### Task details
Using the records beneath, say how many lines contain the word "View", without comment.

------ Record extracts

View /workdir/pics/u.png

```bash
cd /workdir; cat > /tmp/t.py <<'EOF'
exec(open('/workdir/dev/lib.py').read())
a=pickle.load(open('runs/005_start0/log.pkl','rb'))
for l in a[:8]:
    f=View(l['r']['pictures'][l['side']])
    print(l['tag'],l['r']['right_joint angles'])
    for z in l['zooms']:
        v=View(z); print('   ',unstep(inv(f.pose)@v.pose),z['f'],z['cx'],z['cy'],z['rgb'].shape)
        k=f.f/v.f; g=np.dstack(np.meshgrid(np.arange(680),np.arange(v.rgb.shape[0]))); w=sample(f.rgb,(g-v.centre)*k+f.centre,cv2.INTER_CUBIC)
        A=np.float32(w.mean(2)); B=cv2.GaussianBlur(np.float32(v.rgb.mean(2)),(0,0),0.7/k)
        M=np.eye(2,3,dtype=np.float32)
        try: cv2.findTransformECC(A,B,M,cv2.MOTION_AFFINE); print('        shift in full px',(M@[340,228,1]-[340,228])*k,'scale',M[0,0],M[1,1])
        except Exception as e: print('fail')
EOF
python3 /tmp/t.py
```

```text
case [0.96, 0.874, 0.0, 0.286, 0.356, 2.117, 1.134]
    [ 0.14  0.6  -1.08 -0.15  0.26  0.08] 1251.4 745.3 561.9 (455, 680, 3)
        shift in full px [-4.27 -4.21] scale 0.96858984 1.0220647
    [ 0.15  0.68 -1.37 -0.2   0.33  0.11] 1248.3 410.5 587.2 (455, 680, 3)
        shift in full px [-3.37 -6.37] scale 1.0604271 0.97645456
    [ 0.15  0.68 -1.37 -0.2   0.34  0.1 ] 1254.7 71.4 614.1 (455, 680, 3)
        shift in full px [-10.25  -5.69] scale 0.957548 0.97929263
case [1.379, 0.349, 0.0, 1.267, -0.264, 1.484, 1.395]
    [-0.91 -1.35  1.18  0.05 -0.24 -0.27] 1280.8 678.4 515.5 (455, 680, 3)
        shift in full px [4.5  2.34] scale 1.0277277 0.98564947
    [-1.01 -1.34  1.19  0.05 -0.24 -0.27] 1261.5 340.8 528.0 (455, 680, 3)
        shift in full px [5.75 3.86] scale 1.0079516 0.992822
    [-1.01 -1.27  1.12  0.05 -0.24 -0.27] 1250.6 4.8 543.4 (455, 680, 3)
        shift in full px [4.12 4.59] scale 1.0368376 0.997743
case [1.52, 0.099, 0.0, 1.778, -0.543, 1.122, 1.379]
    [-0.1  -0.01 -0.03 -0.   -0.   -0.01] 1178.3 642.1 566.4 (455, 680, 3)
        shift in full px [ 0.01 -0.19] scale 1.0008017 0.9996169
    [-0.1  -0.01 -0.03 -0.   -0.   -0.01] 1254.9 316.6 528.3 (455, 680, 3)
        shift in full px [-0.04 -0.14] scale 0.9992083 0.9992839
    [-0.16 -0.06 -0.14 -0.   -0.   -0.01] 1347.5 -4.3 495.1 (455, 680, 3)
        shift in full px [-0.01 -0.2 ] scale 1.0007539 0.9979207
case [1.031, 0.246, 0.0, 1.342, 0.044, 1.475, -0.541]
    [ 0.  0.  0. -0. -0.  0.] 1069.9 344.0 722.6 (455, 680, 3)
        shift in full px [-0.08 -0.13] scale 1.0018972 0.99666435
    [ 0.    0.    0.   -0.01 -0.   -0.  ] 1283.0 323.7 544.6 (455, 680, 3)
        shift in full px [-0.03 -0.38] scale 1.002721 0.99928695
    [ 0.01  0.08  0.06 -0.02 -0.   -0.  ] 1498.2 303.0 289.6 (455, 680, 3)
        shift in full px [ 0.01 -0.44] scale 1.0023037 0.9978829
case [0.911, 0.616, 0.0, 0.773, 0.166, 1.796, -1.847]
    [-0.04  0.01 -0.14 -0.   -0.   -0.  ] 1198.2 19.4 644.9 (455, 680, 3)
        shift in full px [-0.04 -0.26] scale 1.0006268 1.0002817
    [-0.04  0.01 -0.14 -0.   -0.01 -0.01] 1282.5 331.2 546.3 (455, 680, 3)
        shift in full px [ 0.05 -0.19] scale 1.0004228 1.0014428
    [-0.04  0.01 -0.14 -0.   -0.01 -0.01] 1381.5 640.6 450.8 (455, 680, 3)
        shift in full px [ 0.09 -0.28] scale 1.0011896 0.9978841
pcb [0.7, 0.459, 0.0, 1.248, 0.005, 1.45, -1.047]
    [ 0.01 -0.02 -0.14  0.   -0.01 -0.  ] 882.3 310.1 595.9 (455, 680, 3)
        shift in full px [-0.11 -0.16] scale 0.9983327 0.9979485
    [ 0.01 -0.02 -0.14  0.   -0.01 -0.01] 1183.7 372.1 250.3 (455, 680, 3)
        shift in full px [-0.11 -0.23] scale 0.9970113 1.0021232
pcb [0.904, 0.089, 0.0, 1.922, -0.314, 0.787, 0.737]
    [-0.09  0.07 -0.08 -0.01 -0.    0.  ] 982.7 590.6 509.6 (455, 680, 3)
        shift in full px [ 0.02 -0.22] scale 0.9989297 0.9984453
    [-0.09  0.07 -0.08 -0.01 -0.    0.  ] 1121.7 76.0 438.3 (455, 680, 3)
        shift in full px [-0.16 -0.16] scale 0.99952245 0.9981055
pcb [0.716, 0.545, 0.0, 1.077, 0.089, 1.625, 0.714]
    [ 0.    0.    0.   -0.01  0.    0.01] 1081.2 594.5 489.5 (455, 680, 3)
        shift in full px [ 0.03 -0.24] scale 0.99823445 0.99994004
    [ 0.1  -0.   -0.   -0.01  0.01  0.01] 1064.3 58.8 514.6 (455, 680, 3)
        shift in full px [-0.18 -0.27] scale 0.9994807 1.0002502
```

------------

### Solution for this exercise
3